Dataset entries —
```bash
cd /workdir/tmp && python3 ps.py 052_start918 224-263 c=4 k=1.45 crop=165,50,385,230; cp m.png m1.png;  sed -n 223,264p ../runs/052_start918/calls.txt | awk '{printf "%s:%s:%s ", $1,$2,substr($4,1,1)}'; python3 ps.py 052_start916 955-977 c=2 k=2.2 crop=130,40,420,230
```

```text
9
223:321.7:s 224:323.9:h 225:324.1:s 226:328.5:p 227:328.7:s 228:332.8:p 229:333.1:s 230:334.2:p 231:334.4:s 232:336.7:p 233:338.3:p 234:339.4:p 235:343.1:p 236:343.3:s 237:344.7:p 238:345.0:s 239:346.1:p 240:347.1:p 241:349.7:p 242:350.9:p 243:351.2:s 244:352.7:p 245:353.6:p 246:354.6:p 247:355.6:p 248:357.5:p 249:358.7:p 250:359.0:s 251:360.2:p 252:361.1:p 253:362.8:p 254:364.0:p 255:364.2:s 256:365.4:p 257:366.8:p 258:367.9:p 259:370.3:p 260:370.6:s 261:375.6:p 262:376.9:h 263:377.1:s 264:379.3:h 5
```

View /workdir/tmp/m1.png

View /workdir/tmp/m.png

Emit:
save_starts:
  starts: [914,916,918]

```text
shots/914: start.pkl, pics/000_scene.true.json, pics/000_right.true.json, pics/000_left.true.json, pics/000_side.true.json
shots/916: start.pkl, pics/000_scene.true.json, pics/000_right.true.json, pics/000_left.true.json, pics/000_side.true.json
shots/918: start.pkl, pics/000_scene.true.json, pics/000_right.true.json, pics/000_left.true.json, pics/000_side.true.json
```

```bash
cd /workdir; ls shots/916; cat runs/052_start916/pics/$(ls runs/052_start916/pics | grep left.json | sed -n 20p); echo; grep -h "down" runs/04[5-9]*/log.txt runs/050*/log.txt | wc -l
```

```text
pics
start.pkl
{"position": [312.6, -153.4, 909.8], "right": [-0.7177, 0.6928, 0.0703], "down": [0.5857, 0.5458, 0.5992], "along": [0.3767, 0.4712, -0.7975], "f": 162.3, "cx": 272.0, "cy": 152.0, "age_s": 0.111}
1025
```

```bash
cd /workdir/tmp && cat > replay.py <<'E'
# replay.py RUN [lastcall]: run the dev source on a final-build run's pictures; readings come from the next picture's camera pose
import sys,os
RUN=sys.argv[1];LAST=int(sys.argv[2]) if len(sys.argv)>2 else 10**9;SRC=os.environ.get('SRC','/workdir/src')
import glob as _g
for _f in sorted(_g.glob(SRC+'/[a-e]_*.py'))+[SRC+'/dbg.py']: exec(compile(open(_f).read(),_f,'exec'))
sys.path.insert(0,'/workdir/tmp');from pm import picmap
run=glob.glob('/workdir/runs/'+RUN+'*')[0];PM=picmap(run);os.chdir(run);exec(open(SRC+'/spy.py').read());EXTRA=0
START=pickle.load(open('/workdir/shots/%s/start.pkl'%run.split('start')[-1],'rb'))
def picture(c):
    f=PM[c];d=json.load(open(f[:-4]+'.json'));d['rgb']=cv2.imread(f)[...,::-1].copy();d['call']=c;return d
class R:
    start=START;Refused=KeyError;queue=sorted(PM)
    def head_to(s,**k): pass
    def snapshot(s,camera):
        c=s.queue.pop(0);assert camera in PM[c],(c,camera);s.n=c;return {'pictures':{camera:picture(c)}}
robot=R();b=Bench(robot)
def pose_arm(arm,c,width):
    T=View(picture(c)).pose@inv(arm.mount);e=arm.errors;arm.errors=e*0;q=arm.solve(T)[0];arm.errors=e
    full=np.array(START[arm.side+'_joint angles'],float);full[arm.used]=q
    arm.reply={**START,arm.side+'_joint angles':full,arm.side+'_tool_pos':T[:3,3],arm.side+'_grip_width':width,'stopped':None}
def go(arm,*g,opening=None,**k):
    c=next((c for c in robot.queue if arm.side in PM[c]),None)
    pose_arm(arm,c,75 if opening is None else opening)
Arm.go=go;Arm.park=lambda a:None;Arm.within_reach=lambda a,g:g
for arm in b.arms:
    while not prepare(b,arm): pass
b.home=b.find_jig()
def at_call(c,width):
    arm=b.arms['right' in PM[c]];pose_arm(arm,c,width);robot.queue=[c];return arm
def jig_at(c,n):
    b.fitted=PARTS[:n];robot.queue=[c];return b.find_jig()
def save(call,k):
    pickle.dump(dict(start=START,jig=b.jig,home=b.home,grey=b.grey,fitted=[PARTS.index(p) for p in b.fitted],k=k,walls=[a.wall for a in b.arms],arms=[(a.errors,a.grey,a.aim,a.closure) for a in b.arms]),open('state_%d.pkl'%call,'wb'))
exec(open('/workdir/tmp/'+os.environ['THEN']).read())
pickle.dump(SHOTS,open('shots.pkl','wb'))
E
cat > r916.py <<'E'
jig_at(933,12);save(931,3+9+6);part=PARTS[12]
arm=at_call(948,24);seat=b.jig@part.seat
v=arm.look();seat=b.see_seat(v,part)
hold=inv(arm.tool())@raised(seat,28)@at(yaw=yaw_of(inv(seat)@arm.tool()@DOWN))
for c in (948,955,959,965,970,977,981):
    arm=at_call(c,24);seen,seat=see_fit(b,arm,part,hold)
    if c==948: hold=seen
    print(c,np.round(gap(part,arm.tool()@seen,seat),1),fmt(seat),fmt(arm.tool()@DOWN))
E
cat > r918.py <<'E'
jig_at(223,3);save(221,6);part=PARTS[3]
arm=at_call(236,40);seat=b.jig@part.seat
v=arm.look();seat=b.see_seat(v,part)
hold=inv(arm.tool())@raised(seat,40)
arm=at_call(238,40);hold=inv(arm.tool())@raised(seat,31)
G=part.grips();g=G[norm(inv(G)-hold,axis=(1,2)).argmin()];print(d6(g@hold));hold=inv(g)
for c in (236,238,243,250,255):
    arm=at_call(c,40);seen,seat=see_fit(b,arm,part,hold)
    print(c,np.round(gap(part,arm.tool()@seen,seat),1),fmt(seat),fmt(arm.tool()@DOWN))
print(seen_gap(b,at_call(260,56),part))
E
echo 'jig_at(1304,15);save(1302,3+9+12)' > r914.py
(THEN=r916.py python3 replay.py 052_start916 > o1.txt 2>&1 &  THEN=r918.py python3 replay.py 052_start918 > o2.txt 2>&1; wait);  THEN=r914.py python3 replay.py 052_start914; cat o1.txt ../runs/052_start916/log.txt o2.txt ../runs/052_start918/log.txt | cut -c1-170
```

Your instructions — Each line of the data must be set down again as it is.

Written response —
```bash
cd /workdir/tmp && python3 ps.py 052_start918 224-263 c=4 k=1.45 crop=165,50,385,230; cp m.png m1.png;  sed -n 223,264p ../runs/052_start918/calls.txt | awk '{printf "%s:%s:%s ", $1,$2,substr($4,1,1)}'; python3 ps.py 052_start916 955-977 c=2 k=2.2 crop=130,40,420,230
```

```text
9
223:321.7:s 224:323.9:h 225:324.1:s 226:328.5:p 227:328.7:s 228:332.8:p 229:333.1:s 230:334.2:p 231:334.4:s 232:336.7:p 233:338.3:p 234:339.4:p 235:343.1:p 236:343.3:s 237:344.7:p 238:345.0:s 239:346.1:p 240:347.1:p 241:349.7:p 242:350.9:p 243:351.2:s 244:352.7:p 245:353.6:p 246:354.6:p 247:355.6:p 248:357.5:p 249:358.7:p 250:359.0:s 251:360.2:p 252:361.1:p 253:362.8:p 254:364.0:p 255:364.2:s 256:365.4:p 257:366.8:p 258:367.9:p 259:370.3:p 260:370.6:s 261:375.6:p 262:376.9:h 263:377.1:s 264:379.3:h 5
```

View /workdir/tmp/m1.png

View /workdir/tmp/m.png

Emit:
save_starts:
  starts: [914,916,918]

```text
shots/914: start.pkl, pics/000_scene.true.json, pics/000_right.true.json, pics/000_left.true.json, pics/000_side.true.json
shots/916: start.pkl, pics/000_scene.true.json, pics/000_right.true.json, pics/000_left.true.json, pics/000_side.true.json
shots/918: start.pkl, pics/000_scene.true.json, pics/000_right.true.json, pics/000_left.true.json, pics/000_side.true.json
```

```bash
cd /workdir; ls shots/916; cat runs/052_start916/pics/$(ls runs/052_start916/pics | grep left.json | sed -n 20p); echo; grep -h "down" runs/04[5-9]*/log.txt runs/050*/log.txt | wc -l
```

```text
pics
start.pkl
{"position": [312.6, -153.4, 909.8], "right": [-0.7177, 0.6928, 0.0703], "down": [0.5857, 0.5458, 0.5992], "along": [0.3767, 0.4712, -0.7975], "f": 162.3, "cx": 272.0, "cy": 152.0, "age_s": 0.111}
1025
```

```bash
cd /workdir/tmp && cat > replay.py <<'E'
# replay.py RUN [lastcall]: run the dev source on a final-build run's pictures; readings come from the next picture's camera pose
import sys,os
RUN=sys.argv[1];LAST=int(sys.argv[2]) if len(sys.argv)>2 else 10**9;SRC=os.environ.get('SRC','/workdir/src')
import glob as _g
for _f in sorted(_g.glob(SRC+'/[a-e]_*.py'))+[SRC+'/dbg.py']: exec(compile(open(_f).read(),_f,'exec'))
sys.path.insert(0,'/workdir/tmp');from pm import picmap
run=glob.glob('/workdir/runs/'+RUN+'*')[0];PM=picmap(run);os.chdir(run);exec(open(SRC+'/spy.py').read());EXTRA=0
START=pickle.load(open('/workdir/shots/%s/start.pkl'%run.split('start')[-1],'rb'))
def picture(c):
    f=PM[c];d=json.load(open(f[:-4]+'.json'));d['rgb']=cv2.imread(f)[...,::-1].copy();d['call']=c;return d
class R:
    start=START;Refused=KeyError;queue=sorted(PM)
    def head_to(s,**k): pass
    def snapshot(s,camera):
        c=s.queue.pop(0);assert camera in PM[c],(c,camera);s.n=c;return {'pictures':{camera:picture(c)}}
robot=R();b=Bench(robot)
def pose_arm(arm,c,width):
    T=View(picture(c)).pose@inv(arm.mount);e=arm.errors;arm.errors=e*0;q=arm.solve(T)[0];arm.errors=e
    full=np.array(START[arm.side+'_joint angles'],float);full[arm.used]=q
    arm.reply={**START,arm.side+'_joint angles':full,arm.side+'_tool_pos':T[:3,3],arm.side+'_grip_width':width,'stopped':None}
def go(arm,*g,opening=None,**k):
    c=next((c for c in robot.queue if arm.side in PM[c]),None)
    pose_arm(arm,c,75 if opening is None else opening)
Arm.go=go;Arm.park=lambda a:None;Arm.within_reach=lambda a,g:g
for arm in b.arms:
    while not prepare(b,arm): pass
b.home=b.find_jig()
def at_call(c,width):
    arm=b.arms['right' in PM[c]];pose_arm(arm,c,width);robot.queue=[c];return arm
def jig_at(c,n):
    b.fitted=PARTS[:n];robot.queue=[c];return b.find_jig()
def save(call,k):
    pickle.dump(dict(start=START,jig=b.jig,home=b.home,grey=b.grey,fitted=[PARTS.index(p) for p in b.fitted],k=k,walls=[a.wall for a in b.arms],arms=[(a.errors,a.grey,a.aim,a.closure) for a in b.arms]),open('state_%d.pkl'%call,'wb'))
exec(open('/workdir/tmp/'+os.environ['THEN']).read())
pickle.dump(SHOTS,open('shots.pkl','wb'))
E
cat > r916.py <<'E'
jig_at(933,12);save(931,3+9+6);part=PARTS[12]
arm=at_call(948,24);seat=b.jig@part.seat
v=arm.look();seat=b.see_seat(v,part)
hold=inv(arm.tool())@raised(seat,28)@at(yaw=yaw_of(inv(seat)@arm.tool()@DOWN))
for c in (948,955,959,965,970,977,981):
    arm=at_call(c,24);seen,seat=see_fit(b,arm,part,hold)
    if c==948: hold=seen
    print(c,np.round(gap(part,arm.tool()@seen,seat),1),fmt(seat),fmt(arm.tool()@DOWN))
E
cat > r918.py <<'E'
jig_at(223,3);save(221,6);part=PARTS[3]
arm=at_call(236,40);seat=b.jig@part.seat
v=arm.look();seat=b.see_seat(v,part)
hold=inv(arm.tool())@raised(seat,40)
arm=at_call(238,40);hold=inv(arm.tool())@raised(seat,31)
G=part.grips();g=G[norm(inv(G)-hold,axis=(1,2)).argmin()];print(d6(g@hold));hold=inv(g)
for c in (236,238,243,250,255):
    arm=at_call(c,40);seen,seat=see_fit(b,arm,part,hold)
    print(c,np.round(gap(part,arm.tool()@seen,seat),1),fmt(seat),fmt(arm.tool()@DOWN))
print(seen_gap(b,at_call(260,56),part))
E
echo 'jig_at(1304,15);save(1302,3+9+12)' > r914.py
(THEN=r916.py python3 replay.py 052_start916 > o1.txt 2>&1 &  THEN=r918.py python3 replay.py 052_start918 > o2.txt 2>&1; wait);  THEN=r914.py python3 replay.py 052_start914; cat o1.txt ../runs/052_start916/log.txt o2.txt ../runs/052_start918/log.txt | cut -c1-170
```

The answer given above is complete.